The following conclusions may be drawn form the experimental results and their discussion.

This study has demonstrated that solid petroleum waste (SPW) could be used as an alternative raw material for partial replacement to natural clay in the production of clay-based ceramics. The obtained results indicated that the composition of used SPW sample is chemically rich in SiO2, Al2O3, Fe2O3, MgO, CaO, and BaO, which are usually present in the raw materials used in the manufacture of clay-based ceramics. The SPW powder behaved as a non-plastic material.

Up to 30 wt% of SPW can be incorporated into clay ceramic formulations to result in good final properties. Results showed that specifications for dense and hollow bricks have been achieved for sintering between 700 and 1,100°C, whereas roofing tiles between 1,000 and 1,100°C.

The leaching tests of the clay ceramic pieces incorporated with SPW showed that they do not cause any serious environmental impact.

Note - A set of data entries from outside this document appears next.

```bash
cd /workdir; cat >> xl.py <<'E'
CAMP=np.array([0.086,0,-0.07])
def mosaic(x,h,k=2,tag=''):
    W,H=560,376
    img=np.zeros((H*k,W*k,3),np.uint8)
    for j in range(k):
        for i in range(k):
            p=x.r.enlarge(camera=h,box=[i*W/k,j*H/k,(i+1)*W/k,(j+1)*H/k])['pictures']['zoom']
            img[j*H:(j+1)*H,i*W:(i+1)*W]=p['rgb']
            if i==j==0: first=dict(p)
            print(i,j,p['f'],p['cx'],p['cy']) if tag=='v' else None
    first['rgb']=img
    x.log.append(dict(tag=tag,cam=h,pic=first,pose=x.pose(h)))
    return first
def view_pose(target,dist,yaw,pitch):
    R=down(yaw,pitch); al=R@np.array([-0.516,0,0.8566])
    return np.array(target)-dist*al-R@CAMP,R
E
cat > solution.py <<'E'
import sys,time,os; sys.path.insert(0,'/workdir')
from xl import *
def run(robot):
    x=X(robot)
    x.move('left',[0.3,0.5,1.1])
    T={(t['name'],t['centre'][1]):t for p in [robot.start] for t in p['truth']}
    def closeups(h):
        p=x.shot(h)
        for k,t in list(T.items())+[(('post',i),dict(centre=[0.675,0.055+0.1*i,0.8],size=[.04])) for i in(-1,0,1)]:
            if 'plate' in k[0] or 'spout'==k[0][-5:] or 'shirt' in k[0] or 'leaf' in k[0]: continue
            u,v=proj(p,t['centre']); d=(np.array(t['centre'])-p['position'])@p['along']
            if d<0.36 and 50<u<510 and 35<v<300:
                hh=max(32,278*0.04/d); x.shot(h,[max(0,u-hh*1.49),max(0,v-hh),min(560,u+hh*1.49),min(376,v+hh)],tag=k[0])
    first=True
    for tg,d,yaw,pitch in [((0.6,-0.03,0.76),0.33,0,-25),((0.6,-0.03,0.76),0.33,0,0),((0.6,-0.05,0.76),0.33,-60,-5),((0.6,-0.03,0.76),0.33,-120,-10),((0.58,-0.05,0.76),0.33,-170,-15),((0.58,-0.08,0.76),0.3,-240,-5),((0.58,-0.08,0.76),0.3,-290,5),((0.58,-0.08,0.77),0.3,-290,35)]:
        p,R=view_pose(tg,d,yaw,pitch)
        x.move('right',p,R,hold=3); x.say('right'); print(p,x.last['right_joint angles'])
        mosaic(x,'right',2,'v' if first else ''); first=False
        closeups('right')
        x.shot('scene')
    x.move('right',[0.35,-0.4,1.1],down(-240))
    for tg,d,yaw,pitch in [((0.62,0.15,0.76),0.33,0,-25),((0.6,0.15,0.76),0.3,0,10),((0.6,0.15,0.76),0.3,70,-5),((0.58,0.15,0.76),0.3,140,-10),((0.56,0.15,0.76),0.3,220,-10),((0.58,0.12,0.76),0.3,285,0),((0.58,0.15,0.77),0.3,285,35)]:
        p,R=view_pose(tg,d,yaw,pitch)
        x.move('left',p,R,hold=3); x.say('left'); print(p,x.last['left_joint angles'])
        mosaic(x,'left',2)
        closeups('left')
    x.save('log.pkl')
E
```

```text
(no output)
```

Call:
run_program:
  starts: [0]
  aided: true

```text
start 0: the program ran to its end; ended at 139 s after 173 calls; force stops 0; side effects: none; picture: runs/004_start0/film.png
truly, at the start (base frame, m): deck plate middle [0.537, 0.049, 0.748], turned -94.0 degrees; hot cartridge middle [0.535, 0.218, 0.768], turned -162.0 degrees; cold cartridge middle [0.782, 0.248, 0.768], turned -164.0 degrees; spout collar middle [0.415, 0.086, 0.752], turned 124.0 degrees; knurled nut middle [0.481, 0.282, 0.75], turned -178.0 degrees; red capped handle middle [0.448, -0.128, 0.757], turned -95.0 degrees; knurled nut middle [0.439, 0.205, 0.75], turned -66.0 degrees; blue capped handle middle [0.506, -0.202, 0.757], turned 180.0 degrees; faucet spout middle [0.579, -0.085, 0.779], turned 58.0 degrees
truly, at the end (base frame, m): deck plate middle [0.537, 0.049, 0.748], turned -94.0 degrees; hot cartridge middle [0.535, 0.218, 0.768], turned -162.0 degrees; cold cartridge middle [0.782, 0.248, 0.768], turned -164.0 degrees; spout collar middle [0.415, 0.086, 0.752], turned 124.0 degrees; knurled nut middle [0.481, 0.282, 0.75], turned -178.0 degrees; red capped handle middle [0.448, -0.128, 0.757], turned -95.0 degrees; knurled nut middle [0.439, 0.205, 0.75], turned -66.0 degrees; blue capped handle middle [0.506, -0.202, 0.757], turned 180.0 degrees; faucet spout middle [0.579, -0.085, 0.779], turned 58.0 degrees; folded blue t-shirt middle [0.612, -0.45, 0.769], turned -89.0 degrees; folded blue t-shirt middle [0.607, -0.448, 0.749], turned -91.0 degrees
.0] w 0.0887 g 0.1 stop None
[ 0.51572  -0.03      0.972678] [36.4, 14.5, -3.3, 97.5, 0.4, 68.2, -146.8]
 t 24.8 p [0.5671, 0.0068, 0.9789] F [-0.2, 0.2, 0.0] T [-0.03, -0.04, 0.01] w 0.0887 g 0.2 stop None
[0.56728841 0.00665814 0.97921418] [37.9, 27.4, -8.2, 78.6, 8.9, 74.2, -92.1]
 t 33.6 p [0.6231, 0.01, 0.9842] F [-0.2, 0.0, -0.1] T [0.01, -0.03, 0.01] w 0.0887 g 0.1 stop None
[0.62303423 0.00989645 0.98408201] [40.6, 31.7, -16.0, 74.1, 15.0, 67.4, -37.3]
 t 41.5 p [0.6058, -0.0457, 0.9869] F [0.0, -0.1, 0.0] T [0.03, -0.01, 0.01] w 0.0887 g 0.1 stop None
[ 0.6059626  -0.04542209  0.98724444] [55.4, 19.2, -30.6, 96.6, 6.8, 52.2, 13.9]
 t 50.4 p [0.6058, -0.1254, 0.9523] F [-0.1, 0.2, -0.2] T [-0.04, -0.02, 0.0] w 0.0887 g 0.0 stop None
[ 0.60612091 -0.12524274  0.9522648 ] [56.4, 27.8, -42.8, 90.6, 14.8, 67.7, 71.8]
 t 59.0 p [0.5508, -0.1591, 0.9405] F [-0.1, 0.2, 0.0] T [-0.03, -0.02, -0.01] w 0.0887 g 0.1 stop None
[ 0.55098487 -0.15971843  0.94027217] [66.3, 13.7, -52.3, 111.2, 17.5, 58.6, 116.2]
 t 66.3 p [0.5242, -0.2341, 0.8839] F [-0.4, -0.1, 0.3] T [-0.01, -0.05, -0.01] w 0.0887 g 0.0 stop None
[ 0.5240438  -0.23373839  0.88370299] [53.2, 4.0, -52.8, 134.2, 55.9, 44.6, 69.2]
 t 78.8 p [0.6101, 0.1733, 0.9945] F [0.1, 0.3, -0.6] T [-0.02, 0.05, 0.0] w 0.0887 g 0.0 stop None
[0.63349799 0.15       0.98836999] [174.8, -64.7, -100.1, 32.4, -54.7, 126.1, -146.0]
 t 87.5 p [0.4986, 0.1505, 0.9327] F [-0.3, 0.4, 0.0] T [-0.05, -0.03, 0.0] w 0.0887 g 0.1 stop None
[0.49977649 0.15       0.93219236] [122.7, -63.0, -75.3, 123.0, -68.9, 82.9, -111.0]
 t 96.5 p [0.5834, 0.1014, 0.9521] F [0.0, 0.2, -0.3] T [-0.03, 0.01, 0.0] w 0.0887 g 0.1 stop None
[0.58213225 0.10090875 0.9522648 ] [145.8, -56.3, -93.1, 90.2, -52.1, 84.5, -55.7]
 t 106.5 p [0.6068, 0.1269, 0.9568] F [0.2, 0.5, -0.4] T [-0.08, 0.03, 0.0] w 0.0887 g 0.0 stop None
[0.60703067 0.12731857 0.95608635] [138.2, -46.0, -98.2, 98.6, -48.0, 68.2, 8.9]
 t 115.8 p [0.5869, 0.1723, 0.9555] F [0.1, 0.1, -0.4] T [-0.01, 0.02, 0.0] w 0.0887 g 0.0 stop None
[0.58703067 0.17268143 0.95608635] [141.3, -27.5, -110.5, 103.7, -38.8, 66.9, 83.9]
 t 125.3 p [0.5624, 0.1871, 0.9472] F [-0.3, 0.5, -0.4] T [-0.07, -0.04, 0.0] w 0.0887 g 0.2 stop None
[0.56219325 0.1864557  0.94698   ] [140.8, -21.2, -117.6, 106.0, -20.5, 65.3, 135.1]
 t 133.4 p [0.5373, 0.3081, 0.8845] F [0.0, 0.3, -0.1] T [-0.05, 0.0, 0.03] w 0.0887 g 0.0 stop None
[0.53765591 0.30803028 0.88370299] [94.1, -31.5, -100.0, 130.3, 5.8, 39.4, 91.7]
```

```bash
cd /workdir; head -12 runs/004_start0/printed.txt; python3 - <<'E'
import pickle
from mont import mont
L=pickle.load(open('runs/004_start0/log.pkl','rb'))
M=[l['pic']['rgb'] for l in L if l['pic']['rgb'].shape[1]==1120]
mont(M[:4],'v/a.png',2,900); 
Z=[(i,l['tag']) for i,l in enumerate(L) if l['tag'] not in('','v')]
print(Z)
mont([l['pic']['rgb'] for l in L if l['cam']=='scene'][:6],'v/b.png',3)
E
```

It is feasible to valorize SPW for the production of clay-based ceramics. The replacement of natural clay with SPW, in the range up to 30 wt%, allows the production of clay-based ceramics (hollow bricks and roofing tiles) with properties compatible with those specified in the Brazilian standardization. This is important because the valorization of the referred waste in ceramic bodies can be a technological solution to the negative environmental impact caused by the petroleum industry.